Las aplicaciones de movilidad calculan la velocidad a partir del GPS, registrando cambios de posición en intervalos de tiempo específicos. Por eso es que, al compararlas con el velocímetro, suelen mostrar valores ligeramente inferiores. Aplicaciones como Waze, Google Maps o Apple Maps miden la velocidad real según la trayectoria y el tiempo transcurrido, mientras que el velocímetro incorpora un margen de seguridad a la cifra final que muestra en el tablero.
En es sentido, el reglamento europeo permite que la diferencia entre la velocidad indicada (V1) y la real (V2) se exprese mediante la ecuación: 0 ≤ (V1 – V2) ≤ 0,1V2 + 4 km/h. Este cálculo significa que cuanto mayor es la velocidad del vehículo, más puede “inflar” el velocímetro sin que se infrinja la normativa, una medida que busca aumentar la cautela de los conductores ante posibles multas y, en definitiva, reducir la cantidad de siniestros viales.
La regulación europea establece que el velocímetro no debe mostrar una velocidad inferior a la real. Puede tener un margen de error positivo que dependa de diversos factores -tamaño de las ruedas, presión de neumáticos, entre otros-, que puede llegar a ser de hasta un 10% más que la velocidad real. En Japón y Estados Unidos las normativas son más estrictas en cuanto al margen de error permitido, máximo de error del 4%.
Queda claro entonces que la diferencia entre la lectura entre ambos sistemas es mínima en términos prácticos, pero suficiente para que un radar detecte una infracción si no se tiene cuidado. Por eso, para evitar multas, los conductores deben guiarse principalmente por el velocímetro, ya que las autoridades viales utilizan dispositivos calibrados que miden la velocidad real, similar a la que detecta el GPS.

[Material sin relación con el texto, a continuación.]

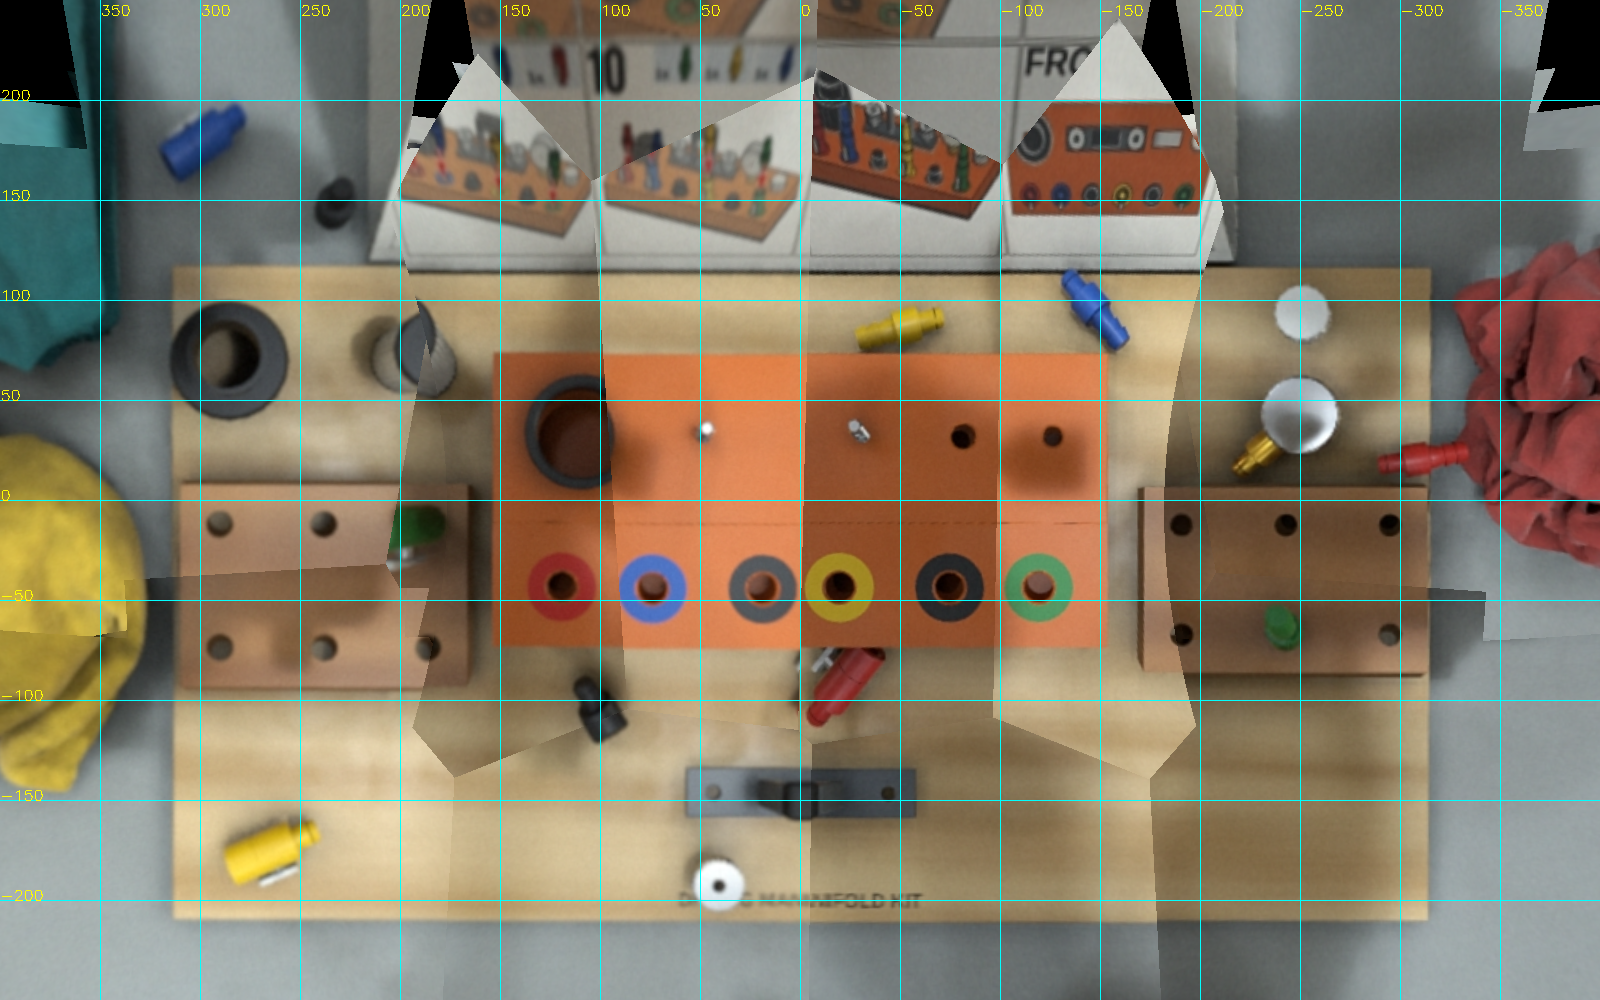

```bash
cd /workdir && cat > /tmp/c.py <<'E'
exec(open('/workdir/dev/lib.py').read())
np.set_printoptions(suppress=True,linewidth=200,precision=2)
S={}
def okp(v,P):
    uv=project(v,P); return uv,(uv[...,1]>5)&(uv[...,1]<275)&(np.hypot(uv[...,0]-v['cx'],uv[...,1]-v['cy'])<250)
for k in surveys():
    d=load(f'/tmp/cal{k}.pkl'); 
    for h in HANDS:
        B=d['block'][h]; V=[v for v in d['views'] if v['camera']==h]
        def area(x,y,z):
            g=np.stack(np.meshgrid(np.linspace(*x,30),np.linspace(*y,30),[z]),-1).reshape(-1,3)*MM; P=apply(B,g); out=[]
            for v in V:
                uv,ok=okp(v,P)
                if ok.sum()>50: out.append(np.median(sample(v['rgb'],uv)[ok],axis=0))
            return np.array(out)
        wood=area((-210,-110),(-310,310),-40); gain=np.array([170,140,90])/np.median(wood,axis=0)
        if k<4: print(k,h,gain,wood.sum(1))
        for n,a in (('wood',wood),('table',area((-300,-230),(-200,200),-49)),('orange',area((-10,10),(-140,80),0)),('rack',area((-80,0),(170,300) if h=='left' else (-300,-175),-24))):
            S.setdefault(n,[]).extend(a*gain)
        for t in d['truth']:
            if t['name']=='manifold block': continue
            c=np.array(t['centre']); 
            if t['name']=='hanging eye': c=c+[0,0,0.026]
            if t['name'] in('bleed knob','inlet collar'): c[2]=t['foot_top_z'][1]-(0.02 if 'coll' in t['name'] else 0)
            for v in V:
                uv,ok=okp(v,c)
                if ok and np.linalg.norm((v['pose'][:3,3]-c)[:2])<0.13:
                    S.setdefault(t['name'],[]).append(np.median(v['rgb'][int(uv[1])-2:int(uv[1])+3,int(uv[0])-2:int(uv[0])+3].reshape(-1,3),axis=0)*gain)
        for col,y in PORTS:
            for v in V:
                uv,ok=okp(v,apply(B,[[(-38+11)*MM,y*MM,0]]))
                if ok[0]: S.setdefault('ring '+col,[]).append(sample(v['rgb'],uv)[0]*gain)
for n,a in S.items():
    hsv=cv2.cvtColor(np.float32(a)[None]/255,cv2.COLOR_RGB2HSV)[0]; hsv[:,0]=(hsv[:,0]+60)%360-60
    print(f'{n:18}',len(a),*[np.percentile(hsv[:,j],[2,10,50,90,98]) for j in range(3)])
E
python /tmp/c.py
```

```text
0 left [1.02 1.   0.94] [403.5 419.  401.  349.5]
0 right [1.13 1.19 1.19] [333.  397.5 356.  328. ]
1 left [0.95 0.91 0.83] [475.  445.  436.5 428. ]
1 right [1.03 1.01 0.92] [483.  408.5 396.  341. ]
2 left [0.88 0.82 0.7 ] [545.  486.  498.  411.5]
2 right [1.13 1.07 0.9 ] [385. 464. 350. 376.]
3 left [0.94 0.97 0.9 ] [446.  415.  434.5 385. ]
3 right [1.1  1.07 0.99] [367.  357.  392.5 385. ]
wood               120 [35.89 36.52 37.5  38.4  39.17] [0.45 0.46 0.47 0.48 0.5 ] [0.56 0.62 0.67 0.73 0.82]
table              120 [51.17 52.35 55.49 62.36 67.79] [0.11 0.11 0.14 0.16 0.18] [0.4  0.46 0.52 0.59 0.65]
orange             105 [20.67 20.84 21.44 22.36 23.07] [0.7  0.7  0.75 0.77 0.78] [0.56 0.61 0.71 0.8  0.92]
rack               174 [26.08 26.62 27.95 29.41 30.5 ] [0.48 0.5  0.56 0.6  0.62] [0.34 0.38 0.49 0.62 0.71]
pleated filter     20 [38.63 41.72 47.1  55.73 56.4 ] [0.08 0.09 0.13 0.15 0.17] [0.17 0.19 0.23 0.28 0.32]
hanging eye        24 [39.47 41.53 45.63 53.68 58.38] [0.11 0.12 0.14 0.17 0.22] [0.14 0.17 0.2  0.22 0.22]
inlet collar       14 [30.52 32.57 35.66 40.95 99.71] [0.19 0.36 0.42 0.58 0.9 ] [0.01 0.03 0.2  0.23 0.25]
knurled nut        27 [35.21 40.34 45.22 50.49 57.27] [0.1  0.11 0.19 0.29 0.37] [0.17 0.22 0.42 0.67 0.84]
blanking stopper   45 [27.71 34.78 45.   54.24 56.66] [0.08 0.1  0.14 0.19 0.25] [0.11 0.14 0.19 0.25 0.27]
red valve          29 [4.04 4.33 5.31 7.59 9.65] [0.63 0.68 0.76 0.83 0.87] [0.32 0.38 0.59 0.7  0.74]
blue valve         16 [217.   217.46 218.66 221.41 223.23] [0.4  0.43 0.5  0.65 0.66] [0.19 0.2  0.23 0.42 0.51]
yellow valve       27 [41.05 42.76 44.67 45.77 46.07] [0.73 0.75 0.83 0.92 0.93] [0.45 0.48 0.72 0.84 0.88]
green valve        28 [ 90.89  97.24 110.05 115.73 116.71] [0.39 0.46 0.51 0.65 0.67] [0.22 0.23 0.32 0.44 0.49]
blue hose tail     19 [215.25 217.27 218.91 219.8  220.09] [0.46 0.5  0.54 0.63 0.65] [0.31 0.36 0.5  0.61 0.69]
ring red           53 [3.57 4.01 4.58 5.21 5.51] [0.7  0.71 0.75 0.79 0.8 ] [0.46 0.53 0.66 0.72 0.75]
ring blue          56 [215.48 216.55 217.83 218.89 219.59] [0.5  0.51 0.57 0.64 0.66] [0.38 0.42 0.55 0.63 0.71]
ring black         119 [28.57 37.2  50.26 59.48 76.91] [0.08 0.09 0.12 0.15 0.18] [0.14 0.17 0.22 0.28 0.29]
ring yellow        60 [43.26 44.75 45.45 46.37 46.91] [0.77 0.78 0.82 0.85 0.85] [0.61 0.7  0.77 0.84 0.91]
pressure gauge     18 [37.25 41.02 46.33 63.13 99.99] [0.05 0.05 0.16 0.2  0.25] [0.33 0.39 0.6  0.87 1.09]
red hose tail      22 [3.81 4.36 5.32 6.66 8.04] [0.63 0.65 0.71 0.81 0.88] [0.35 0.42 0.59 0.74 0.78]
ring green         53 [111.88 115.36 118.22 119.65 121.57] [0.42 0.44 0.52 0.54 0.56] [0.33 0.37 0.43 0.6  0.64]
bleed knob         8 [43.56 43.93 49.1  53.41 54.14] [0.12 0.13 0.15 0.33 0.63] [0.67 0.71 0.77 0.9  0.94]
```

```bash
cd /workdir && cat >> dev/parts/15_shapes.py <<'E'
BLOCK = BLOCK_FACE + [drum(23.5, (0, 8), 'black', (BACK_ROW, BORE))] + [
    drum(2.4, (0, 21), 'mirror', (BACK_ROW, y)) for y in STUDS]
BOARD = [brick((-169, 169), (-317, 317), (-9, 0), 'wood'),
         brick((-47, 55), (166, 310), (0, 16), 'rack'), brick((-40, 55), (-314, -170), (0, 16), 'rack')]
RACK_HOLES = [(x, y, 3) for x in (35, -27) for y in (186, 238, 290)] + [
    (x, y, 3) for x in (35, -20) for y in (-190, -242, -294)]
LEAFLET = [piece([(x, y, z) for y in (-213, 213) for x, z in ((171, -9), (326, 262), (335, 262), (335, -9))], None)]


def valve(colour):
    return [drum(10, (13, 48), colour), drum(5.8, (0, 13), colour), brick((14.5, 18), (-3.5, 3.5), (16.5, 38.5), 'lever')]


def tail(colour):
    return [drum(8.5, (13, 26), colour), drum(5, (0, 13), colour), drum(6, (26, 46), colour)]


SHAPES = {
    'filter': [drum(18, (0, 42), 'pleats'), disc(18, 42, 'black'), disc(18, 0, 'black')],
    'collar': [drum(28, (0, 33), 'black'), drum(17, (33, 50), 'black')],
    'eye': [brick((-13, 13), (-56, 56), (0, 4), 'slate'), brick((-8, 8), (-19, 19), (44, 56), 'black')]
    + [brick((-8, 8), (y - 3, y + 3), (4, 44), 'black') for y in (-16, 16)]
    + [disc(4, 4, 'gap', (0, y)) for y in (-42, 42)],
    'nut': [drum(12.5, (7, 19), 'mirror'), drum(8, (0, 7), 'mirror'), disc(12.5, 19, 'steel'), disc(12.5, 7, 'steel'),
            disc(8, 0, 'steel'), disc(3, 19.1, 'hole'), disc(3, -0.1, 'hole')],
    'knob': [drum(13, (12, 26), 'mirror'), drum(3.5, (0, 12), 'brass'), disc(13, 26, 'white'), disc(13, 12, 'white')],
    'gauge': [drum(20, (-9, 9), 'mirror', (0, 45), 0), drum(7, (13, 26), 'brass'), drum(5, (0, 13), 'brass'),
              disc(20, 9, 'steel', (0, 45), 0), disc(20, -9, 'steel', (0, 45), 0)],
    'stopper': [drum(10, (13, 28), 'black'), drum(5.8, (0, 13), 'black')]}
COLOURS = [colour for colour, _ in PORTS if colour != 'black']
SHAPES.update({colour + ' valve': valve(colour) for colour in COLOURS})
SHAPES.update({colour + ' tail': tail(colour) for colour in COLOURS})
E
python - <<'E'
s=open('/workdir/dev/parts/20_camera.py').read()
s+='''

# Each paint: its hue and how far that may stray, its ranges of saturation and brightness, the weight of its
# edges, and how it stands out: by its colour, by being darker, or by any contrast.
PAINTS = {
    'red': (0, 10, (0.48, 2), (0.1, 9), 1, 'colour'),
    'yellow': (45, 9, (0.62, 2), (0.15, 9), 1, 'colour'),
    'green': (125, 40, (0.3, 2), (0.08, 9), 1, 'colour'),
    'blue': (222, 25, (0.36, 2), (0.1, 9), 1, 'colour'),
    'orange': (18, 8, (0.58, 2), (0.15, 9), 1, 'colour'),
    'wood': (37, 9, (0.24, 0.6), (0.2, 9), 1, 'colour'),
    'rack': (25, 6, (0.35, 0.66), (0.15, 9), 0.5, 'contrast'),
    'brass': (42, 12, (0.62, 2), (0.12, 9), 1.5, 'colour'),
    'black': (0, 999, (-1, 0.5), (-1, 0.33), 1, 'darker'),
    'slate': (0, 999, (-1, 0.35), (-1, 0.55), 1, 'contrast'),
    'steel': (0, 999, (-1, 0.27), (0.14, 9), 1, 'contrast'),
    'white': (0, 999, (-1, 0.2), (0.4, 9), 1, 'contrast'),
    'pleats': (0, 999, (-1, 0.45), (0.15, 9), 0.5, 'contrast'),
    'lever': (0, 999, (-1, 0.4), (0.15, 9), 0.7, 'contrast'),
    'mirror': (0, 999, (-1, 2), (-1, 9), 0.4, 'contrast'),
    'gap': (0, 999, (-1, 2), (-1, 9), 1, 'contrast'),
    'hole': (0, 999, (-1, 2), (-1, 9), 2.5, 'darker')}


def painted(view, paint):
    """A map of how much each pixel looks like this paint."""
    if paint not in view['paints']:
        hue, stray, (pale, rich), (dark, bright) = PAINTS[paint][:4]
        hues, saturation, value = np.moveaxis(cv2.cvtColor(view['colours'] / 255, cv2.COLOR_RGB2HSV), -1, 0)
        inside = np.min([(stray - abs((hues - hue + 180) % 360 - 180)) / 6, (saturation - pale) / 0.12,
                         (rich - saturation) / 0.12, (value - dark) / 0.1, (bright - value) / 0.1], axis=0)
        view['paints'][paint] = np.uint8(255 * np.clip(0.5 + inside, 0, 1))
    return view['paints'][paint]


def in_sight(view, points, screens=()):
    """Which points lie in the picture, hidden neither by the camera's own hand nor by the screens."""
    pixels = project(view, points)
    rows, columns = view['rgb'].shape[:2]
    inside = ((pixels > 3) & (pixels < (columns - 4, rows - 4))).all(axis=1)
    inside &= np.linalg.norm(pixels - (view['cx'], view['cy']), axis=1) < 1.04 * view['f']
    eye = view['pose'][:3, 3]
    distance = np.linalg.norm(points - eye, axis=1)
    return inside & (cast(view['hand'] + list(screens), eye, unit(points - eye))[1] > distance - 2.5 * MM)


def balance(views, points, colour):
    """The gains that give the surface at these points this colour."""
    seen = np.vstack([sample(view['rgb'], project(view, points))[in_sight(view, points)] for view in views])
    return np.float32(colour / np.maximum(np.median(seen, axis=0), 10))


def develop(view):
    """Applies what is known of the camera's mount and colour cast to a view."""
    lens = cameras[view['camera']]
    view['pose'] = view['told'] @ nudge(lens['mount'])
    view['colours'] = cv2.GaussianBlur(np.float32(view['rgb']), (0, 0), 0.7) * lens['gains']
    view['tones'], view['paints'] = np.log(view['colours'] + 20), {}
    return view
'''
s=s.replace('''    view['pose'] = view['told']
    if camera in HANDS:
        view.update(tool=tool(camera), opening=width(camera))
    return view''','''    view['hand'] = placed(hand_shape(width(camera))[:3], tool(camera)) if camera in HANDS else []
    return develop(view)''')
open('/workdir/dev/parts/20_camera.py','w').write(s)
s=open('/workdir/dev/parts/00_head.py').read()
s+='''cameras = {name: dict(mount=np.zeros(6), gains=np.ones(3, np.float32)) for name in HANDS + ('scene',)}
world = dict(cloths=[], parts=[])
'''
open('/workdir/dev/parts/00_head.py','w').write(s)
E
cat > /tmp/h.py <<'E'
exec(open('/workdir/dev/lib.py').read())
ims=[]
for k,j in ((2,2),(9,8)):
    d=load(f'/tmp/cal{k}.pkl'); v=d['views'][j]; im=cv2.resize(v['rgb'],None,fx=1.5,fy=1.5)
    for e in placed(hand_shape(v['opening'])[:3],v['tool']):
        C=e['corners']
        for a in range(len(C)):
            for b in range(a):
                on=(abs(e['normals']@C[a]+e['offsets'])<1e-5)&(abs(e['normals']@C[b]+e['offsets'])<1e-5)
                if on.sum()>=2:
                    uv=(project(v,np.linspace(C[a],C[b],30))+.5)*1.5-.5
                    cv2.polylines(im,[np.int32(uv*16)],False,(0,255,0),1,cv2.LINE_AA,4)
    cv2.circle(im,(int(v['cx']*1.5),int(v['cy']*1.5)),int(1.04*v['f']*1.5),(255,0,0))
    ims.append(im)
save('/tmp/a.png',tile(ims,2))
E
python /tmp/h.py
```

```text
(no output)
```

Para evitar sanciones, además, es fundamental mantener el vehículo en buen estado, ya que un velocímetro defectuoso podría generar lecturas imprecisas. Además, los conductores deben conocer los límites de velocidad de las rutas argentinas, que varían según el tipo de camino: 40 km/h en zonas urbanas, 60 km/h en avenidas y hasta 130 km/h en autopistas.
Y más allá de las multas, en materia de seguridad vial también es crucial calibrar la conducción según las condiciones del entorno. En días de lluvia o nieve, con niebla o en zonas con alta densidad de peatones, reducir la velocidad todavía por debajo de esos límites es la mejor medida para manejar seguros y evitar siniestros.